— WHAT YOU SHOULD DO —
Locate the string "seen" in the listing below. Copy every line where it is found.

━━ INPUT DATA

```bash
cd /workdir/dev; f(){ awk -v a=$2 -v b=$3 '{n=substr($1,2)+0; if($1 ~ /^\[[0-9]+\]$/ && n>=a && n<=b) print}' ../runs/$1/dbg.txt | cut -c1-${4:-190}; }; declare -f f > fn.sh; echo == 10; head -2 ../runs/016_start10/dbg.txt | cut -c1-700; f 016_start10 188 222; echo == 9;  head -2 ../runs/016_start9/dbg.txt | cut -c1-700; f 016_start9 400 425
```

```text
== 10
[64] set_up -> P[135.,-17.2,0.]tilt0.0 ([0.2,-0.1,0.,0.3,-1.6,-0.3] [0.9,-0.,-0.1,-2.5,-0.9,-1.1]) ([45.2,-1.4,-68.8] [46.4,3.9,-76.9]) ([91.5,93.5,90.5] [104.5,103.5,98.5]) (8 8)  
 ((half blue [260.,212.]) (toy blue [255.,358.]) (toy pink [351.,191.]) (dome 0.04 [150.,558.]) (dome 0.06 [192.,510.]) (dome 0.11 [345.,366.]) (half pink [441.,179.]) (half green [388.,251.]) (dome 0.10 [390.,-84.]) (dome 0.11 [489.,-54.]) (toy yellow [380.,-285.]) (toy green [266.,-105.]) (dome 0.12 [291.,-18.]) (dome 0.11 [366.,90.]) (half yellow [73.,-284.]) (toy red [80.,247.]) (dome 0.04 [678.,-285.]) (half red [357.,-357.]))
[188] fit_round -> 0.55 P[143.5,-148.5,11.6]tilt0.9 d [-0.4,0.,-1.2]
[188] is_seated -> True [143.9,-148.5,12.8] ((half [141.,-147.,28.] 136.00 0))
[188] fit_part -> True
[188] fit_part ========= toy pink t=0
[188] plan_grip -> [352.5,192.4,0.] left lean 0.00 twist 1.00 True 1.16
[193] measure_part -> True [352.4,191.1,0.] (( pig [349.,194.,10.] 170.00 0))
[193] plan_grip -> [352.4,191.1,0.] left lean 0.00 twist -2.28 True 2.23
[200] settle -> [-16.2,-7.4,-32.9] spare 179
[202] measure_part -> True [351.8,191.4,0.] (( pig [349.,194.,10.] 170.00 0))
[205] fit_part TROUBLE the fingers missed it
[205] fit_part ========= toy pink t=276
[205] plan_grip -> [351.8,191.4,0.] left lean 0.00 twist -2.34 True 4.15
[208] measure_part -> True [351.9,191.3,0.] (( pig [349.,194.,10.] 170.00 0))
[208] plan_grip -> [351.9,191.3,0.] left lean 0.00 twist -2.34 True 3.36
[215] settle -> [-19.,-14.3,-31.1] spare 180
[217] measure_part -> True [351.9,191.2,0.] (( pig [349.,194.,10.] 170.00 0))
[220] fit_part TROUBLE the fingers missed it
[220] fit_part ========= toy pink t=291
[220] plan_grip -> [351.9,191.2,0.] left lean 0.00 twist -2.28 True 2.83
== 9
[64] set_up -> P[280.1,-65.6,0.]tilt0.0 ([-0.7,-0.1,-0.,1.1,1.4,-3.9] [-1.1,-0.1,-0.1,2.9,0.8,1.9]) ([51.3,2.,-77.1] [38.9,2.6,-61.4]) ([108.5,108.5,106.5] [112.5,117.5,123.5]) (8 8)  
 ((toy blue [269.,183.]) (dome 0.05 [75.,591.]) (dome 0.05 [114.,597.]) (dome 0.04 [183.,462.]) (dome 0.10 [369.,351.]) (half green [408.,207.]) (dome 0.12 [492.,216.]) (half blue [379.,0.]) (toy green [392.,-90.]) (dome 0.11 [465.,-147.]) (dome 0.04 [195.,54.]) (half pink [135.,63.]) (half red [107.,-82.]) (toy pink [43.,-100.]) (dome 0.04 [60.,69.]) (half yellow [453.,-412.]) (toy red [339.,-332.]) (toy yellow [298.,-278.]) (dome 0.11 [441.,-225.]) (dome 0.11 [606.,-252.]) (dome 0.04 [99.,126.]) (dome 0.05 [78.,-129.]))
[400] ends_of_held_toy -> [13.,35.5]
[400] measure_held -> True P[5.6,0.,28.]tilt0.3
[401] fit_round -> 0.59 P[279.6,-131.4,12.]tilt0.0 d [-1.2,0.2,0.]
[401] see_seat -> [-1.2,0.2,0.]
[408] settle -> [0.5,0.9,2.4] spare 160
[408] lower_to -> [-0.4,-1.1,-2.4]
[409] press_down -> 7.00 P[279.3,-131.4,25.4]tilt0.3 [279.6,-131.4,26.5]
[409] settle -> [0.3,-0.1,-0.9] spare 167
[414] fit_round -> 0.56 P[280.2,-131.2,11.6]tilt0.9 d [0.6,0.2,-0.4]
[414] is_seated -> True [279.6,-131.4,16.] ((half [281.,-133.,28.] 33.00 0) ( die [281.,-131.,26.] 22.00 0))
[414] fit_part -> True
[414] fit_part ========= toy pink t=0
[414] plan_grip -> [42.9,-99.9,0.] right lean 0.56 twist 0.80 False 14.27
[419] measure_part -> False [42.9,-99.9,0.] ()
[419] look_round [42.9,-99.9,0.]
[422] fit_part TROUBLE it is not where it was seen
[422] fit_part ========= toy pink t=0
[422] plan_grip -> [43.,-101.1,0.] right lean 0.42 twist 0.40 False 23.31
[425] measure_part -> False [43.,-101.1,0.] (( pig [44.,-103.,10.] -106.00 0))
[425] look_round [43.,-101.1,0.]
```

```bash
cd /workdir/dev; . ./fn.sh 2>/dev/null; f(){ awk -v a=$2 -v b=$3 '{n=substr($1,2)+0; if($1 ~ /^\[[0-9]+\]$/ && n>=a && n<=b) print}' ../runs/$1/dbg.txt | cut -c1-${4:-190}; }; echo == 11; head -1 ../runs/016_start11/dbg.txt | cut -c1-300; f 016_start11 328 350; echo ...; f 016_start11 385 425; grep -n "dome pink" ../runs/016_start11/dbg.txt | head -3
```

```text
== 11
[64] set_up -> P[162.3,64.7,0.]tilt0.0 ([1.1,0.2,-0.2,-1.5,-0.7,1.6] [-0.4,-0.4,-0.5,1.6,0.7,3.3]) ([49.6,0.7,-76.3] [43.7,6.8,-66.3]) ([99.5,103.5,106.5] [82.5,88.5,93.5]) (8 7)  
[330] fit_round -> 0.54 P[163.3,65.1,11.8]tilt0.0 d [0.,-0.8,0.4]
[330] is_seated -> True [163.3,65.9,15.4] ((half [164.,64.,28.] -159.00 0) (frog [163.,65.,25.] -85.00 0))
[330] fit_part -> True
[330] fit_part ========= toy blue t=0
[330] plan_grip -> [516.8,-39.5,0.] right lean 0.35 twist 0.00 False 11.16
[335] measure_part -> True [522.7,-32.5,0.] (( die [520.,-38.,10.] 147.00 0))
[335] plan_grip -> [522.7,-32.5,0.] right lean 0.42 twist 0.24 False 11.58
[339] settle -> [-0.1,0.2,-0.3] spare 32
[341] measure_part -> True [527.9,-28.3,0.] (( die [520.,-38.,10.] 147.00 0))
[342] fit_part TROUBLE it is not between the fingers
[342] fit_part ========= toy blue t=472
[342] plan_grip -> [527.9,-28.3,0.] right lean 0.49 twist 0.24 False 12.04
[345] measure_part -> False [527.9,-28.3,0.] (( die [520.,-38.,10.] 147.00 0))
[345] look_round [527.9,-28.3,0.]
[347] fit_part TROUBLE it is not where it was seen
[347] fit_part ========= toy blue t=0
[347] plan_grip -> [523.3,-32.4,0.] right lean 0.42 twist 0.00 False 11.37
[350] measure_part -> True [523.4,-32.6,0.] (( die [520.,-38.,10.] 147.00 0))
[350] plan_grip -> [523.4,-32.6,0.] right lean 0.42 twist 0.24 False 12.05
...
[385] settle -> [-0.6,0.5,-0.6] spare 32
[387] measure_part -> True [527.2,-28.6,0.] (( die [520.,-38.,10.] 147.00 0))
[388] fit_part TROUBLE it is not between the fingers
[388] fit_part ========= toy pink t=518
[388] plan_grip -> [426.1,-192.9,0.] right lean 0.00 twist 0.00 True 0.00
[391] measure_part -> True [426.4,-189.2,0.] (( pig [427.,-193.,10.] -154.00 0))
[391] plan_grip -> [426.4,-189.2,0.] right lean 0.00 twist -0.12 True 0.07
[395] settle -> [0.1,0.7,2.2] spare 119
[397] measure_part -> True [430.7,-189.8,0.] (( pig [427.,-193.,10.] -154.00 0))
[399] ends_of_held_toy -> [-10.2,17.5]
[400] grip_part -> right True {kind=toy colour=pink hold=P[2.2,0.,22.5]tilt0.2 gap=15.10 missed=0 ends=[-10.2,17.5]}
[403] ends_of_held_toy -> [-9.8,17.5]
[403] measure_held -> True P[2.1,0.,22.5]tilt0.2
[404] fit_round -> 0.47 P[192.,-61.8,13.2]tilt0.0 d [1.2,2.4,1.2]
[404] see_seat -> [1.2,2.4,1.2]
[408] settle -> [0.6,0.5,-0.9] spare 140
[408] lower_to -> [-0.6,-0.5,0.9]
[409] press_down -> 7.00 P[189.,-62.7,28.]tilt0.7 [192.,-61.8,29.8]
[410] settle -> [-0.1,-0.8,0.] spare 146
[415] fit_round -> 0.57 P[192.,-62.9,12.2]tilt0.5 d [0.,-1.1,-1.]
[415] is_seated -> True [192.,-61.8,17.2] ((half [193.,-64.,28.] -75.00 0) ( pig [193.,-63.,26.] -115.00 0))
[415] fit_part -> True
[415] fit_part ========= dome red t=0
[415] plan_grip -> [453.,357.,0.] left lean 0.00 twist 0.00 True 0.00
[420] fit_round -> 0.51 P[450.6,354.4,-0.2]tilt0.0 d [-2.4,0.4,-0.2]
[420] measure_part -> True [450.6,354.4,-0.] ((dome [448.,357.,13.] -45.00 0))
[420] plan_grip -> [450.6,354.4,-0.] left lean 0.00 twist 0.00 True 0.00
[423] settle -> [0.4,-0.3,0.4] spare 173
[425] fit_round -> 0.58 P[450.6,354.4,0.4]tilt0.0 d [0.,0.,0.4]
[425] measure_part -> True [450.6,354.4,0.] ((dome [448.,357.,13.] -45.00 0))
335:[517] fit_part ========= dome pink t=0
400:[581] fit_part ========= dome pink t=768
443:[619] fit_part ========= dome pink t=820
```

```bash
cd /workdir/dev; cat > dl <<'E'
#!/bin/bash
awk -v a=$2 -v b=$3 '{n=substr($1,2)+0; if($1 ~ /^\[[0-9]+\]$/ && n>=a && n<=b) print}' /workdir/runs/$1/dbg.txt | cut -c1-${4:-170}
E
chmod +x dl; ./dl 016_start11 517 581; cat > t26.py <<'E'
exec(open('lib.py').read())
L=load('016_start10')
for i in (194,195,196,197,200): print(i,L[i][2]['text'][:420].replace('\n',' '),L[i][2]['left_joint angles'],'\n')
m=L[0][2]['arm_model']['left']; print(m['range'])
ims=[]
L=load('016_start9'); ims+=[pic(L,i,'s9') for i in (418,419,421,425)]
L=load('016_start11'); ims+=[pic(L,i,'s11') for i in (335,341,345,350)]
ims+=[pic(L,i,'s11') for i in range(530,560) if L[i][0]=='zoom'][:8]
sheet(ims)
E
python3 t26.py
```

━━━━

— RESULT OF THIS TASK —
[422] fit_part TROUBLE it is not where it was seen
[347] fit_part TROUBLE it is not where it was seen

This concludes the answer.